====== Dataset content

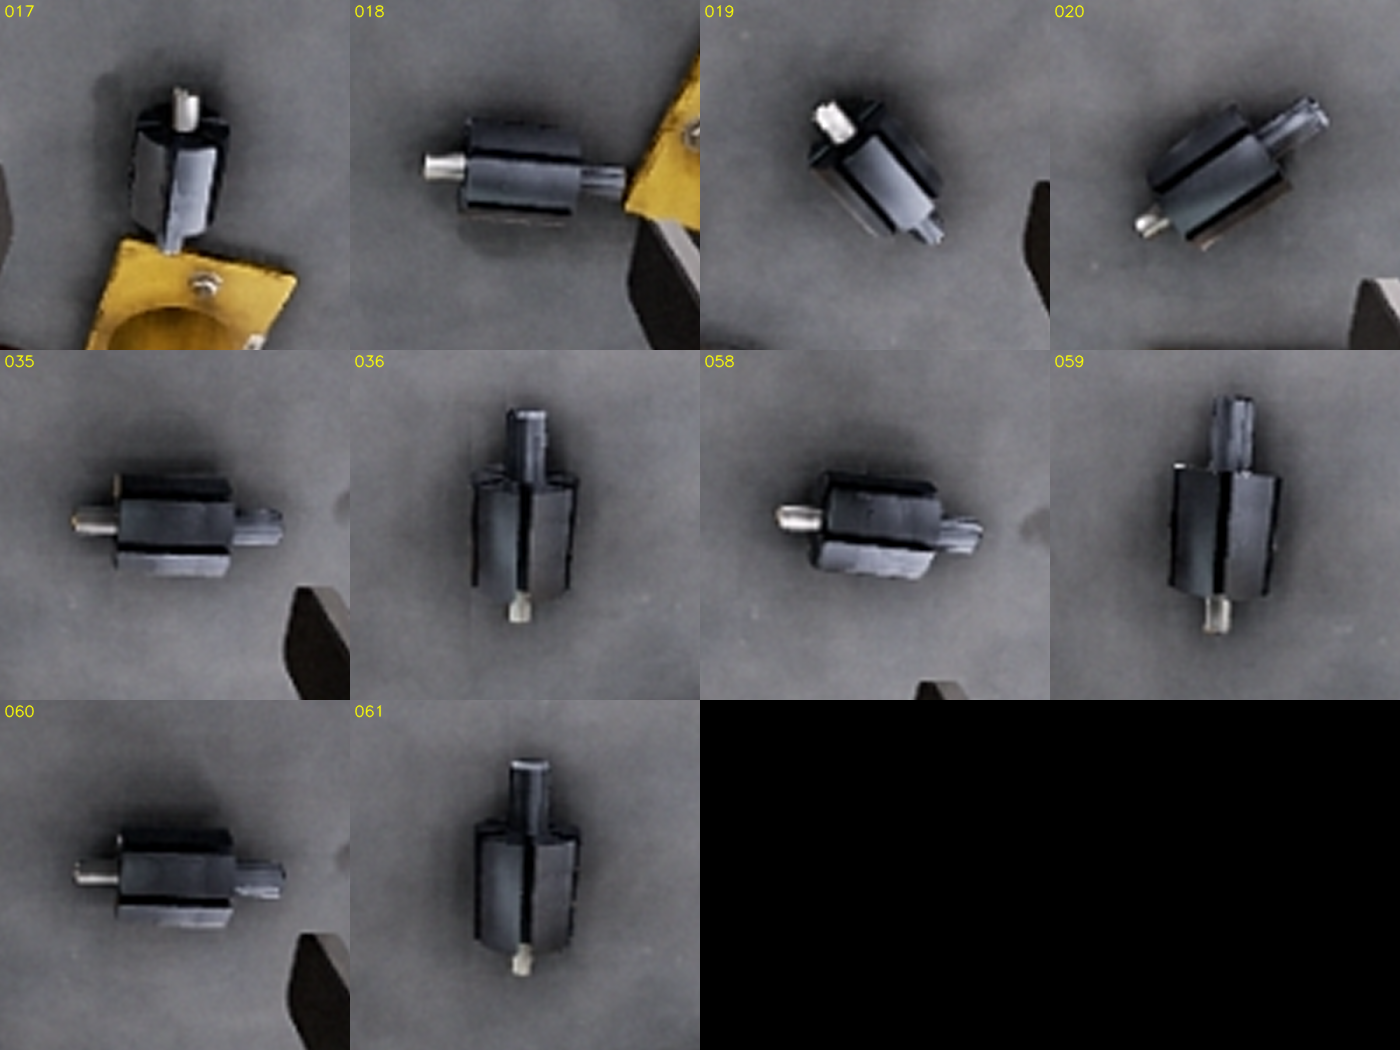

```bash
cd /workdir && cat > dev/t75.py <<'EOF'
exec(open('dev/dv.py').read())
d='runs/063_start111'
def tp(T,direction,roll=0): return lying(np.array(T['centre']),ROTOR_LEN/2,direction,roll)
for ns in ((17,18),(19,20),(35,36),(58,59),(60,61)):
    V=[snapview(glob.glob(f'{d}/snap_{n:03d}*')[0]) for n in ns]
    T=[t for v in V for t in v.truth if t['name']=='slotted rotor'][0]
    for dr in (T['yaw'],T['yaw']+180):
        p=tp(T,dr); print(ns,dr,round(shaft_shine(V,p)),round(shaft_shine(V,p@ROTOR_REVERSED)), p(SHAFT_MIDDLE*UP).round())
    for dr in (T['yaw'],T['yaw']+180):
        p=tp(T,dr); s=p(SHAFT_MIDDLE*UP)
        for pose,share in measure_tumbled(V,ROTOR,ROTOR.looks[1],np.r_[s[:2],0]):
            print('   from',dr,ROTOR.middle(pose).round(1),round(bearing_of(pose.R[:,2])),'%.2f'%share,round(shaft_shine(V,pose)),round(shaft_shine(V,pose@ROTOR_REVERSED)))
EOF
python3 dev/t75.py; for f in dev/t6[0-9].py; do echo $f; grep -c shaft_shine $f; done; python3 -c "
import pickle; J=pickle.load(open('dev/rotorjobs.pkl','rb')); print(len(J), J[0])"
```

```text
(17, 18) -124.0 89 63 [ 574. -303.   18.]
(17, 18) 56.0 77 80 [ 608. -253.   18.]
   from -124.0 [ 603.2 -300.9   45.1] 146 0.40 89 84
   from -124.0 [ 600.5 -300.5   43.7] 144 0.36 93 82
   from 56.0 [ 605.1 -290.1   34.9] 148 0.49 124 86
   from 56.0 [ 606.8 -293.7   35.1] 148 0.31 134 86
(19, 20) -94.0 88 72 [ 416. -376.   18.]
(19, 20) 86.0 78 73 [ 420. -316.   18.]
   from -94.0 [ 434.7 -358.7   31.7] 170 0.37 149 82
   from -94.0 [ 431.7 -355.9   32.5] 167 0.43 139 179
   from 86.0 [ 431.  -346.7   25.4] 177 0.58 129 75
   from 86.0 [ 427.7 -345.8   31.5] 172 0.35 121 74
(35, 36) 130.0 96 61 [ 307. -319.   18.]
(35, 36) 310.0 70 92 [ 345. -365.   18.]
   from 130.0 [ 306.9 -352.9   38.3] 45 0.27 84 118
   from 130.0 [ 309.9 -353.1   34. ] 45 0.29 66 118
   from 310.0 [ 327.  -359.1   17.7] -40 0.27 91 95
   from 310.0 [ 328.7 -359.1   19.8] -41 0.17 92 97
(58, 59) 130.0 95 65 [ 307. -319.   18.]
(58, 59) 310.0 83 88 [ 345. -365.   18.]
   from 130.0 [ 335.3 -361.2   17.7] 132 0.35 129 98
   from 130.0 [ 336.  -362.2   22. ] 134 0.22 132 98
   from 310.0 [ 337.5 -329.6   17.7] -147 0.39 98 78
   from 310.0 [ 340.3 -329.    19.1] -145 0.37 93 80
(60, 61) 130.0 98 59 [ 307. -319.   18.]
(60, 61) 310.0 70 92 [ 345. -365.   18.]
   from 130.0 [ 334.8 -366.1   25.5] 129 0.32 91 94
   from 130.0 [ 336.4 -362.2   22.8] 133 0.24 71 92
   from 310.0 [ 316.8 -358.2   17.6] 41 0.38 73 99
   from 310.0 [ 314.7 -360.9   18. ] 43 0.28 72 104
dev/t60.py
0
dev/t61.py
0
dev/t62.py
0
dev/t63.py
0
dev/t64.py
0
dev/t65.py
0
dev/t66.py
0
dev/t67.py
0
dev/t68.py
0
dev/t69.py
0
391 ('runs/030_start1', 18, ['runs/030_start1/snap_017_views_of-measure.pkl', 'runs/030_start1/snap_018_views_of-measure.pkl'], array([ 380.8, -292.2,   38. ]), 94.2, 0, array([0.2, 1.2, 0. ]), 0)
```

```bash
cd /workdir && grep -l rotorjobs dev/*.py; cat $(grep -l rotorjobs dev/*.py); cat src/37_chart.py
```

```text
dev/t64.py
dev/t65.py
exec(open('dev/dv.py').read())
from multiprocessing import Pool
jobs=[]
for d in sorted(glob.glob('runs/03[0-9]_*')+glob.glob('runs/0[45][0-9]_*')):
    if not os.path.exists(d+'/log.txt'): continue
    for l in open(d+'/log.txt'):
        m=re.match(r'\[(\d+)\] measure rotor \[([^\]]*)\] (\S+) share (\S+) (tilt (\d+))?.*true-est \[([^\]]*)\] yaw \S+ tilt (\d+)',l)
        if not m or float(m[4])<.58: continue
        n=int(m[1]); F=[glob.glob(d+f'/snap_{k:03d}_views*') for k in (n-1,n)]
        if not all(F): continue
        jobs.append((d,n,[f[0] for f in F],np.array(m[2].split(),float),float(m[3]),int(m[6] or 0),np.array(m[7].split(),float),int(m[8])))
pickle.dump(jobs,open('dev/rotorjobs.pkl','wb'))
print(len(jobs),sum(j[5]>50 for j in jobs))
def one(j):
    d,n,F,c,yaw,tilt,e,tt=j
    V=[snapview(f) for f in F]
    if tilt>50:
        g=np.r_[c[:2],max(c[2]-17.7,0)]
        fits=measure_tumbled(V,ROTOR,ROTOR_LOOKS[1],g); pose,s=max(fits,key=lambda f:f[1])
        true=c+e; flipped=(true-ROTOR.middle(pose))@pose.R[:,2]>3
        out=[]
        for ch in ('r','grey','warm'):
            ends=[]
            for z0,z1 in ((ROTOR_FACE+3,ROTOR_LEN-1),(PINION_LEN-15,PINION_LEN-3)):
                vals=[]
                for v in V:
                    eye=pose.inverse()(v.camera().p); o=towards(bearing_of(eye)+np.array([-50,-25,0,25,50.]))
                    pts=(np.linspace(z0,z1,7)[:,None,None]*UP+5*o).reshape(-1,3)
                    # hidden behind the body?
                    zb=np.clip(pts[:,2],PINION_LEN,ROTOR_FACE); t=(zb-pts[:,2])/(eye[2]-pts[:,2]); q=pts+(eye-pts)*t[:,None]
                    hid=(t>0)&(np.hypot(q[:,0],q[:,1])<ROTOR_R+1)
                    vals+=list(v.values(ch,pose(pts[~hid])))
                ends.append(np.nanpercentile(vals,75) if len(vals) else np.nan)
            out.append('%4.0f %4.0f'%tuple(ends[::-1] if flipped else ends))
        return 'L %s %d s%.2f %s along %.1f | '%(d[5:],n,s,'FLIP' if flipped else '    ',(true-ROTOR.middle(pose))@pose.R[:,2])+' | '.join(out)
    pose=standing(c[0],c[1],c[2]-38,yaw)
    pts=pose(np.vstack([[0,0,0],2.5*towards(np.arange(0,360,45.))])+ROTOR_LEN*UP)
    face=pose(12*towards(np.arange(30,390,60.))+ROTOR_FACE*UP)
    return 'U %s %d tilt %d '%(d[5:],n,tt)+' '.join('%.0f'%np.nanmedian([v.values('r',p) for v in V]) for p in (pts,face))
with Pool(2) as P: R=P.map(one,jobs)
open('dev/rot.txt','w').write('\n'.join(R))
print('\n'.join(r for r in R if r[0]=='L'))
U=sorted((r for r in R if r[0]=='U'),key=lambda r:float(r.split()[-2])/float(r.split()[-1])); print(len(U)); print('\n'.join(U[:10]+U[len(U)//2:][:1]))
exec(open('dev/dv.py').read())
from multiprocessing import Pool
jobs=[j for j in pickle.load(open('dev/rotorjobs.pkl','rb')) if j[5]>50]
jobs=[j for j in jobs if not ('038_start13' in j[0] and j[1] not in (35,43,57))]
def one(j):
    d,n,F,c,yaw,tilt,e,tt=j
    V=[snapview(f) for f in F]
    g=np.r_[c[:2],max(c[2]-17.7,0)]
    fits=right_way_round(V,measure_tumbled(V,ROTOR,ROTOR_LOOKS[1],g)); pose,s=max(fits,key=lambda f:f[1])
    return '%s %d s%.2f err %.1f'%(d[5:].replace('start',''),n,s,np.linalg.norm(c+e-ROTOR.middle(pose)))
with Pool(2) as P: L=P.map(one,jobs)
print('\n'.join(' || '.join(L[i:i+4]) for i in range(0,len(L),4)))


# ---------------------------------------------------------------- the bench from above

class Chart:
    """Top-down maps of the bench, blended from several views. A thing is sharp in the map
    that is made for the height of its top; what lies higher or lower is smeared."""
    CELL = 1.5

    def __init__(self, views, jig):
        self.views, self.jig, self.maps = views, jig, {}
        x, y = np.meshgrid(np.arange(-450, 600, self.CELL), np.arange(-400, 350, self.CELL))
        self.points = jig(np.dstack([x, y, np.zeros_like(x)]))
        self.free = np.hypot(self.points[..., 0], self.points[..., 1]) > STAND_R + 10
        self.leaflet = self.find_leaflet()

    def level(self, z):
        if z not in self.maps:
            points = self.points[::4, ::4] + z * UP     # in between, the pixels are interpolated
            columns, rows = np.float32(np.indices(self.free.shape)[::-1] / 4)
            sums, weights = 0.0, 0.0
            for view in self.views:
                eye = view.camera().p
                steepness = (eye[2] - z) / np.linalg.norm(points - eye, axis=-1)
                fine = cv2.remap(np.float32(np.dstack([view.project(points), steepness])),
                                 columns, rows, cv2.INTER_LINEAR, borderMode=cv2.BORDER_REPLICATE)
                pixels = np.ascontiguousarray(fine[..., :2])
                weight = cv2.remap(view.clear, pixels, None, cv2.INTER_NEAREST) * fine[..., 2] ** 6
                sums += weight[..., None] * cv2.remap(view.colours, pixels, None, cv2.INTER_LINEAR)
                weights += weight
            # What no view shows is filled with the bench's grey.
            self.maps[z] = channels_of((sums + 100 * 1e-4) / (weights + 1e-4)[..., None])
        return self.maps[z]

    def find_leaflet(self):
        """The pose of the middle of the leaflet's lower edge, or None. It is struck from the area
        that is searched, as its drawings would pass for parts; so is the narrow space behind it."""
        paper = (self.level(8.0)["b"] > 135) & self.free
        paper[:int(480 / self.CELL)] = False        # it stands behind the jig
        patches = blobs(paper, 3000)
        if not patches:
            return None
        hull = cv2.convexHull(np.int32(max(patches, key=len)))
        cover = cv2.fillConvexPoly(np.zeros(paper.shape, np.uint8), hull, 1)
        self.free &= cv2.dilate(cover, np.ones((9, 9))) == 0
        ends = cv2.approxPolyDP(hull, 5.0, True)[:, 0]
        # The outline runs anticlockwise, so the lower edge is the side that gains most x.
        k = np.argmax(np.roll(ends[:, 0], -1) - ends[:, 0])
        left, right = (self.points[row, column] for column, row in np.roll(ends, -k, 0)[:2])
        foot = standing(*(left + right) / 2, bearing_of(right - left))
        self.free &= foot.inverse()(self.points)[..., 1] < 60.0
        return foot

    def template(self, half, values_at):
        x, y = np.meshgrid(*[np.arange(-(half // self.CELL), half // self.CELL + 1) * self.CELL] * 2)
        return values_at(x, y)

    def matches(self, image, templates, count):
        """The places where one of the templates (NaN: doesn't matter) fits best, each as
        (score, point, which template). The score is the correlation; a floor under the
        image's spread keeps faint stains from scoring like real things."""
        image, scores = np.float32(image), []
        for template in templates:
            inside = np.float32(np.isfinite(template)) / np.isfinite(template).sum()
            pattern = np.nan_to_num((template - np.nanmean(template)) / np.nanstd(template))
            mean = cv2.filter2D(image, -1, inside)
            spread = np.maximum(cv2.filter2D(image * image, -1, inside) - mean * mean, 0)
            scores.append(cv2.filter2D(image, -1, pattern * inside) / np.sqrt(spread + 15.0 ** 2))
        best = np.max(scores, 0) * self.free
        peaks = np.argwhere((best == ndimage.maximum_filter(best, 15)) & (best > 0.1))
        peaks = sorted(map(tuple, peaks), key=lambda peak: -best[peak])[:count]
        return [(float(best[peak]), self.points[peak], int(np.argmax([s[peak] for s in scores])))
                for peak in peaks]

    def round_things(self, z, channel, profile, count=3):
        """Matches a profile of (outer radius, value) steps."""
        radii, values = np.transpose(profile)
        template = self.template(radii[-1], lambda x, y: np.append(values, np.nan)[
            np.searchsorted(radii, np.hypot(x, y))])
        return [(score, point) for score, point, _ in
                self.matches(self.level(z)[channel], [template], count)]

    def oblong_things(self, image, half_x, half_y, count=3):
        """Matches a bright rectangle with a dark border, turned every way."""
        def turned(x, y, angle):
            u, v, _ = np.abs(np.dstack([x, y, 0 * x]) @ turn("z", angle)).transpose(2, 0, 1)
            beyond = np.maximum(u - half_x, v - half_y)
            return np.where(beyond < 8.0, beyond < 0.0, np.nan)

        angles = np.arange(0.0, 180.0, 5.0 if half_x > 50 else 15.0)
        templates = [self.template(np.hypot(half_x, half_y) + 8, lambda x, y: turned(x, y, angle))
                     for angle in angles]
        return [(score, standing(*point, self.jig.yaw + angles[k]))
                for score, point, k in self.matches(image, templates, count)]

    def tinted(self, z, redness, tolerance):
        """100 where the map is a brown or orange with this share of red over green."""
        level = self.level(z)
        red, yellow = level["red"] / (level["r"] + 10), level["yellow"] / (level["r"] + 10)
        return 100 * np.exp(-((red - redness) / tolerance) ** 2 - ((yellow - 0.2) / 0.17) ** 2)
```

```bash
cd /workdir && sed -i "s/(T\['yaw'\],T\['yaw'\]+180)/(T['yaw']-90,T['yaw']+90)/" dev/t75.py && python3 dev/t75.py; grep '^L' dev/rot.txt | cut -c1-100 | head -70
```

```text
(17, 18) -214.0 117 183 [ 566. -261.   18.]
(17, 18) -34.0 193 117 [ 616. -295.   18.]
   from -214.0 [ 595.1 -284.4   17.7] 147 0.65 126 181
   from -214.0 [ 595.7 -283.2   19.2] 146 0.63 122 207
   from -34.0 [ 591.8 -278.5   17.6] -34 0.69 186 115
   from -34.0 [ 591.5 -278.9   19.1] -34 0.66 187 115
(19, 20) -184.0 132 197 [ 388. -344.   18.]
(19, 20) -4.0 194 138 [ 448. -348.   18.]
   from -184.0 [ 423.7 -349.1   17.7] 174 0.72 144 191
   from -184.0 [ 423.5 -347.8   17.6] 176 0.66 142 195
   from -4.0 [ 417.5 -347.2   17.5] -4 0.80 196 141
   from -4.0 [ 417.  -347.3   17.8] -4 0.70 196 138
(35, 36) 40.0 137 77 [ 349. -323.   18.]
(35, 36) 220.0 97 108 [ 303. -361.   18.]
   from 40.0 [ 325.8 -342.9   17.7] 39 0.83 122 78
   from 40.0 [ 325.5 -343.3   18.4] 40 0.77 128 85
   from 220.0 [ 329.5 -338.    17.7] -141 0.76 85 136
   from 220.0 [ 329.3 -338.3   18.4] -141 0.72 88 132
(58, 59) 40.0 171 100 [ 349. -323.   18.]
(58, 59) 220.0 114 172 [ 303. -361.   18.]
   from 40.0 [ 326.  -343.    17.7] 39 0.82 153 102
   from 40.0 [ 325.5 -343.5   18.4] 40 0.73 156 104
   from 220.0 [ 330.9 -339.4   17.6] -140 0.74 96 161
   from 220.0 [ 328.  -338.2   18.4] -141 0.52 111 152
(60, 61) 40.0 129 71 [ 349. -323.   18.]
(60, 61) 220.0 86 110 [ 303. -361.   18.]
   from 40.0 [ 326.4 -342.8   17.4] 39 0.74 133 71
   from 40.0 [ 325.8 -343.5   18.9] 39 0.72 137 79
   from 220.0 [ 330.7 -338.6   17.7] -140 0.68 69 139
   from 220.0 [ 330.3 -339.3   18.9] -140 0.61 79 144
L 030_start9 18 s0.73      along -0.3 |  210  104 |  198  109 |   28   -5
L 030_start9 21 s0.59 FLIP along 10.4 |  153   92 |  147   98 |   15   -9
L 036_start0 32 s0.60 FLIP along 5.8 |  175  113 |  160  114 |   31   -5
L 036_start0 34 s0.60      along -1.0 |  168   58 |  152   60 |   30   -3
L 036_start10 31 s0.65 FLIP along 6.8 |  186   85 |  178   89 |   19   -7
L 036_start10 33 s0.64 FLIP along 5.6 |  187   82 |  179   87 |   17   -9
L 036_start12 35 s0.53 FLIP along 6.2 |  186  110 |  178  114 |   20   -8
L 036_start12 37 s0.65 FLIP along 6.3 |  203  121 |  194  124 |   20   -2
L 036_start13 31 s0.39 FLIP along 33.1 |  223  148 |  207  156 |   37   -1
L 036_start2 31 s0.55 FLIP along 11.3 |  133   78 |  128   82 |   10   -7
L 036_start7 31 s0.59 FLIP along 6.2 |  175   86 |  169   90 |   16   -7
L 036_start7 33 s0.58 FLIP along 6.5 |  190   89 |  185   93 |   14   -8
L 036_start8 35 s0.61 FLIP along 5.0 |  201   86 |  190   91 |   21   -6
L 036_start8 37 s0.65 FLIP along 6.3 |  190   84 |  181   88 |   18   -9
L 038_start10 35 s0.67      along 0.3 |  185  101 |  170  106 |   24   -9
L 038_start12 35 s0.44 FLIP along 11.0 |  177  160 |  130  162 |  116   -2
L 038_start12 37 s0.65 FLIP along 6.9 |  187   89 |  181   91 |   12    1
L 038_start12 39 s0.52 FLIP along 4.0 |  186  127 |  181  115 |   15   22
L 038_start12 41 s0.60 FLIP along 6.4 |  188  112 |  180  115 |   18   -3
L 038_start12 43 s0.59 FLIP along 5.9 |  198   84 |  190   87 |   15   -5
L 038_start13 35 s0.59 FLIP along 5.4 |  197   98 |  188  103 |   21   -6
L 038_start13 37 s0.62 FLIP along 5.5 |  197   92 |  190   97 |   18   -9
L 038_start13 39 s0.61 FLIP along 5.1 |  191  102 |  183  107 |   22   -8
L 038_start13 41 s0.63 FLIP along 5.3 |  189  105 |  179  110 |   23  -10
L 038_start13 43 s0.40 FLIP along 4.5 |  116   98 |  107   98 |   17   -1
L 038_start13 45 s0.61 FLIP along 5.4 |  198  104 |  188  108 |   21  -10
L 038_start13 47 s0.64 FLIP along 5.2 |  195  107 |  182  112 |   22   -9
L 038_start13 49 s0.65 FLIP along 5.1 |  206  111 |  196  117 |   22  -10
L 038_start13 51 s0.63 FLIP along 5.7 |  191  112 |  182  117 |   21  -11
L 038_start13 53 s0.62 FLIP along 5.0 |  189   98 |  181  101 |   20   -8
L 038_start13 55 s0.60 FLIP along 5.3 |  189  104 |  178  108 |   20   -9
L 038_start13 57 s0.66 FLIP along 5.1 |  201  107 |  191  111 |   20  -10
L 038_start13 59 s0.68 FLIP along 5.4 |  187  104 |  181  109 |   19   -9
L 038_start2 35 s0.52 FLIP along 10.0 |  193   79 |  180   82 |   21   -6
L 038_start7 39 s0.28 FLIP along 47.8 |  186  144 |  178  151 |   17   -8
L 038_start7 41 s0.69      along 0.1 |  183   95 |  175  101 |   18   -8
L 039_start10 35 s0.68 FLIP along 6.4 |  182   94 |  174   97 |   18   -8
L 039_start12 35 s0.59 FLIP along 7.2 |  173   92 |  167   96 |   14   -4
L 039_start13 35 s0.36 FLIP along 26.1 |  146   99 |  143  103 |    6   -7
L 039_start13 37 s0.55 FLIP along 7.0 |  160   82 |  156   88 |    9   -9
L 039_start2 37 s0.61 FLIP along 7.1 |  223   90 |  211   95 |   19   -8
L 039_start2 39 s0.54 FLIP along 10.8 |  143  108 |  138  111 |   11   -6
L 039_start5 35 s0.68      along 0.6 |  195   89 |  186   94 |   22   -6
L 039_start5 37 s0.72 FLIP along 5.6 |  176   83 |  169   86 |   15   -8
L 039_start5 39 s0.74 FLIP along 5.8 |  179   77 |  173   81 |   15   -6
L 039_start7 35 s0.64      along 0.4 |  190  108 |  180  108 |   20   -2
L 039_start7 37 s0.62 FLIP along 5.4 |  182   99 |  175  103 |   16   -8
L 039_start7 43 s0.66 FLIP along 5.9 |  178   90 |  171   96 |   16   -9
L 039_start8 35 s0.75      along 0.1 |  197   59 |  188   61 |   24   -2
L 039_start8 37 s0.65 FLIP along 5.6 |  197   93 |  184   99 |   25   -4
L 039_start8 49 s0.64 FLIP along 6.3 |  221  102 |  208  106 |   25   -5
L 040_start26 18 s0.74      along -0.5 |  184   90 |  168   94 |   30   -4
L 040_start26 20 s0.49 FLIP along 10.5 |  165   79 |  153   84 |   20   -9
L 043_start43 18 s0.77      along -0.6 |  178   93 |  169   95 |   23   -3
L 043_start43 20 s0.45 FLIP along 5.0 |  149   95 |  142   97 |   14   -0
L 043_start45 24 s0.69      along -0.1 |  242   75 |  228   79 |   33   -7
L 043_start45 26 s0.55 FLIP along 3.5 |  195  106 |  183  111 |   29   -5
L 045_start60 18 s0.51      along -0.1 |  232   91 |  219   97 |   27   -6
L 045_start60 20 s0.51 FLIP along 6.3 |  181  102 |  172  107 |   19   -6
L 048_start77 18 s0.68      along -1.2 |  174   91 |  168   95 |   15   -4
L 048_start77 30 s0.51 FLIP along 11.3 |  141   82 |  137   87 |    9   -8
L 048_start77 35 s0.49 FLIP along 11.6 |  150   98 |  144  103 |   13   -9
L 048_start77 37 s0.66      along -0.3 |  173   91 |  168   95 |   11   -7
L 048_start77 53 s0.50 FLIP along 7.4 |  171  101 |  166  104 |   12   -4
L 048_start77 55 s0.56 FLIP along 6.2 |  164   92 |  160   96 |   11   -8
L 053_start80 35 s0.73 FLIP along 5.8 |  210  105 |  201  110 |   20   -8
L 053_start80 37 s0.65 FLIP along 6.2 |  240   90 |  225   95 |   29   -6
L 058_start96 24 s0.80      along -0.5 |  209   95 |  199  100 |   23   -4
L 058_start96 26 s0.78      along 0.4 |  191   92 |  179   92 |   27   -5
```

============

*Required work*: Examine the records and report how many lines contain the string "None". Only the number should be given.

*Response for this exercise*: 7